Он появился, как появляются улики: тихо, почти буднично, без стука. Просто стоял в дверях, и в этой позе было что-то глубоко неправильное. Фёдоров не дышал — он существовал. Просто смотрел. Ян почувствовал, как в позвоночнике сработало что-то древнее, почти звериное — инстинкт напряжения, как перед вскрытием: когда не ты режешь, а режут тебя, медленно, от подбородка до грудины, с хирургической вежливостью.
— Ты не спал? — голос не упрёк, не забота.

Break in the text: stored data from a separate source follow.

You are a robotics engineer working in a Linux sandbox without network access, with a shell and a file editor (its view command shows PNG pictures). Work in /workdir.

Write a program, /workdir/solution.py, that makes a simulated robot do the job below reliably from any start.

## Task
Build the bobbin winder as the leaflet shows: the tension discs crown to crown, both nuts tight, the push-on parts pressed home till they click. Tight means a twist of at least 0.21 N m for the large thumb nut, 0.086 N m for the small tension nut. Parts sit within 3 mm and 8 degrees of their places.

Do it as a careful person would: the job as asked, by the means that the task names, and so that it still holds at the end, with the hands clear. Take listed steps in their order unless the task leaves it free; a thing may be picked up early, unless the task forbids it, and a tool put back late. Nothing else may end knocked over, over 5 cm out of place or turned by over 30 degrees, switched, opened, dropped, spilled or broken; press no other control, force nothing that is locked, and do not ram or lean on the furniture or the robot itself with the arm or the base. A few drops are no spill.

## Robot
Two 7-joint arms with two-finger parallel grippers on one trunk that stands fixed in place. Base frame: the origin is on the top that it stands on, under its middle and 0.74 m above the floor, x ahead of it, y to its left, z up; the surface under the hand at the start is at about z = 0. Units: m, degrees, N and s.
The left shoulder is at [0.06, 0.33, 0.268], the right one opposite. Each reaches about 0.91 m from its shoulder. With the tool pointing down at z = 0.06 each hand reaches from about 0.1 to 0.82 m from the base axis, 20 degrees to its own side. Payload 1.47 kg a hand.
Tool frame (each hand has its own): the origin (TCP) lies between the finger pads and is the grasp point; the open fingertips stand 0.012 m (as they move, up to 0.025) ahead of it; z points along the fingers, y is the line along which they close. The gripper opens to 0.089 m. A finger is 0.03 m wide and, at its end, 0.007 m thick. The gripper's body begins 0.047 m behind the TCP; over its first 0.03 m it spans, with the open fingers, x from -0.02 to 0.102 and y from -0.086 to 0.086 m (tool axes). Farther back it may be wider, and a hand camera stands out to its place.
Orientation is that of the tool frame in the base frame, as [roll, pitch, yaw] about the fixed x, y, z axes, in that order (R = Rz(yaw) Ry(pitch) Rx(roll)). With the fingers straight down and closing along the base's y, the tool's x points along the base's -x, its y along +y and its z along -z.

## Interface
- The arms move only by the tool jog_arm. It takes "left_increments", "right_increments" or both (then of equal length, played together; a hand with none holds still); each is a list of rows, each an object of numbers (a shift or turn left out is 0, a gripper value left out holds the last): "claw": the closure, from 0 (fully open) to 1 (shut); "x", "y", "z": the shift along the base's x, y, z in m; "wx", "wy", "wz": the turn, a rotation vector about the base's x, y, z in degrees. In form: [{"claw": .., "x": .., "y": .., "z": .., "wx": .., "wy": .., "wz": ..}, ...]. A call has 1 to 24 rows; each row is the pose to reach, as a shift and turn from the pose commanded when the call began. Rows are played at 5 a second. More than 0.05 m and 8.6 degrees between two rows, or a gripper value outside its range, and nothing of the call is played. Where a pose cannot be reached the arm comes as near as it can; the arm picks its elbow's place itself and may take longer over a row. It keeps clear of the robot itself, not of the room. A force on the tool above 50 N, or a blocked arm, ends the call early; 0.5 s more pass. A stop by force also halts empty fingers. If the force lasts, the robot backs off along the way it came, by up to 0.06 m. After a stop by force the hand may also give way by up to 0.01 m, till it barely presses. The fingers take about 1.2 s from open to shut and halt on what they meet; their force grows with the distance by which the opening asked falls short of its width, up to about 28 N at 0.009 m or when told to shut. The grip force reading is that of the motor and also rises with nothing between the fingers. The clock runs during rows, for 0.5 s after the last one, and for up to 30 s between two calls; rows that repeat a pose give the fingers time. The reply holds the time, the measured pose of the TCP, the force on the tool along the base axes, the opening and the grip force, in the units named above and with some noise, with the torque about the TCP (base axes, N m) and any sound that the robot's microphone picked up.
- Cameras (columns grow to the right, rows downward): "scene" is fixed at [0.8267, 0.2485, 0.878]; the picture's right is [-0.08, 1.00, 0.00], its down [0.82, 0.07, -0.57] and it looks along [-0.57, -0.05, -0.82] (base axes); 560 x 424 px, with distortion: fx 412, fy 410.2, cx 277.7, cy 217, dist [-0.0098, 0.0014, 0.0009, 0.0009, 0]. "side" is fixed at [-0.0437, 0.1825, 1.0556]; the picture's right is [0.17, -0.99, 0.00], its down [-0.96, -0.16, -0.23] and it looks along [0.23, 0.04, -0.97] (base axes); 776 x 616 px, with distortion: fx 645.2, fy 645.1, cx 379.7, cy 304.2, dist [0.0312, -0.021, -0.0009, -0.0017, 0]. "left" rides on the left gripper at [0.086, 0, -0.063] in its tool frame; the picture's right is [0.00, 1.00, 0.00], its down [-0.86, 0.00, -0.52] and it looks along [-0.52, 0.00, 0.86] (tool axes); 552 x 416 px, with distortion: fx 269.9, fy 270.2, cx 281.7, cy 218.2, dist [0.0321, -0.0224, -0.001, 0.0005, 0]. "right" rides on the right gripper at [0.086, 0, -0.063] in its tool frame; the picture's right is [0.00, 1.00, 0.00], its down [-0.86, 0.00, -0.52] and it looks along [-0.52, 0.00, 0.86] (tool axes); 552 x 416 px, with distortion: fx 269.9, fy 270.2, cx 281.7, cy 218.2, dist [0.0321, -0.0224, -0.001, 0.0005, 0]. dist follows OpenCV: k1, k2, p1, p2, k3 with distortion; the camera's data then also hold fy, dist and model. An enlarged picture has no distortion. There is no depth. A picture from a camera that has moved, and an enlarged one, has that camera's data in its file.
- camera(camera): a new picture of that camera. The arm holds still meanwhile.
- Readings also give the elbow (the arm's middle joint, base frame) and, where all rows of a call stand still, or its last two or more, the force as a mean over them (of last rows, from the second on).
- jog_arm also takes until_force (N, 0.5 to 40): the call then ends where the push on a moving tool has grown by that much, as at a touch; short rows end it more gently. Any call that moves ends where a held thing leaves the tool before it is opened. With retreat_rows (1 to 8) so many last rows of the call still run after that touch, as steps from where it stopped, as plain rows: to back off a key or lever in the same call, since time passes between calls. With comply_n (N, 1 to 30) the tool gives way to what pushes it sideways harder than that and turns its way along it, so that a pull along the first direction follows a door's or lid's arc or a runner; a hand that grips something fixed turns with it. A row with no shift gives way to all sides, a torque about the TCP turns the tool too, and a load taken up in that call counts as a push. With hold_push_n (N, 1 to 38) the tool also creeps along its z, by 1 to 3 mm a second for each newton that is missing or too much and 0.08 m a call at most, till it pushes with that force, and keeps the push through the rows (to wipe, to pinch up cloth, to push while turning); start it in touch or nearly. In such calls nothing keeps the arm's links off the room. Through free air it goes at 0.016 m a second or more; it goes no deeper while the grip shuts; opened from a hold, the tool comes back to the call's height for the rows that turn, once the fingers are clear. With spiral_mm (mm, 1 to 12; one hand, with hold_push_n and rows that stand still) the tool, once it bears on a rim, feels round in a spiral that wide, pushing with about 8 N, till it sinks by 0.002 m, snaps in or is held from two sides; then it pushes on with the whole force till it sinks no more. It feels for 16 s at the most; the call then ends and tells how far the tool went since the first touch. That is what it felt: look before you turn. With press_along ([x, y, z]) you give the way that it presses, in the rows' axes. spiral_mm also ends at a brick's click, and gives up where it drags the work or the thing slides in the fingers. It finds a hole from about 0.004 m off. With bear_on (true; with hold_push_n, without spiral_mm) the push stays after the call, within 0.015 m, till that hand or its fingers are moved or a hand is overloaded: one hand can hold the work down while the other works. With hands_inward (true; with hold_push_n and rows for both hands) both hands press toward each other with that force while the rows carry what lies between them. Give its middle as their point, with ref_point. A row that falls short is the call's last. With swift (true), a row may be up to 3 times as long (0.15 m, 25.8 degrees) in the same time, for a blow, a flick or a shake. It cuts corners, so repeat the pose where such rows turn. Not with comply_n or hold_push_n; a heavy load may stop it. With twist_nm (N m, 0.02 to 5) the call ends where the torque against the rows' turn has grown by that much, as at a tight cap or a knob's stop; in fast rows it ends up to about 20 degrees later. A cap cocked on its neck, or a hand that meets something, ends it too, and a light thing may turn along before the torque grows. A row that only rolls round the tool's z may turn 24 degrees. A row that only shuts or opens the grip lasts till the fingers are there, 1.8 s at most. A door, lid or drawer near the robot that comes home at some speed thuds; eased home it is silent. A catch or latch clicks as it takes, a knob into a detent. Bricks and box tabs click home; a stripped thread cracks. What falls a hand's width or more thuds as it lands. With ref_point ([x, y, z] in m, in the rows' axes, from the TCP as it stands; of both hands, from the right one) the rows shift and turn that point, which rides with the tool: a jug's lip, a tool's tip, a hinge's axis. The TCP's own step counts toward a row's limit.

Констатация факта. Допрос, завёрнутый в вату.
Ян смотрит на него так, будто сейчас начнёт смеяться. Не от веселья. От безысходности. От боли в затылке, от обострённого слуха, в котором всё время капает, капает, капает.
— Я работал, — говорит он, не повышая тона. Сухо, как треск старых бумаг.
Фёдоров делает шаг. Медленный, точный. Как бы между фразами. А потом — врезает сразу:
— У нас тут, знаешь ли, не Бостон.
Пауза. Ян сглатывает. Медленно, будто внутри всё обросло стеклом.
— У нас тут Москва, — отвечает он, не моргнув.
Глаза в глаза. Улыбок нет. Ничего нет. Только коридор, в котором слишком много стен и слишком мало воздуха.
— Ты думаешь, ты лучше? — голос Фёдорова ниже, будто капает прямо под кожу. — Или ты просто другой?
И вот она, вилка. Вот она, щель, в которую можно провалиться — если сказать не то. Если сказать честно. Или если сказать слишком убедительно. Ян молчит. Потому что сейчас он — это сердце под рёбрами, готовое к вскрытию. А может, уже вскрытое. Просто шов пока держится.
И тут всё сжимается. Не воздух — а время. Не свет — а память. Ян говорит эти слова не как оправдание, не как исповедь, не как вызов. Он говорит их как диагноз. Себе. Им. Фёдорову. Эпохе. Он сам в этот момент — как тело на столе: без анестезии, без прикрытий, с открытой грудной клеткой. И внутри — не сердце, а клубок проводов, сращённых из страха, упрямства и какой-то последней, почти детской веры в смысл своего существования.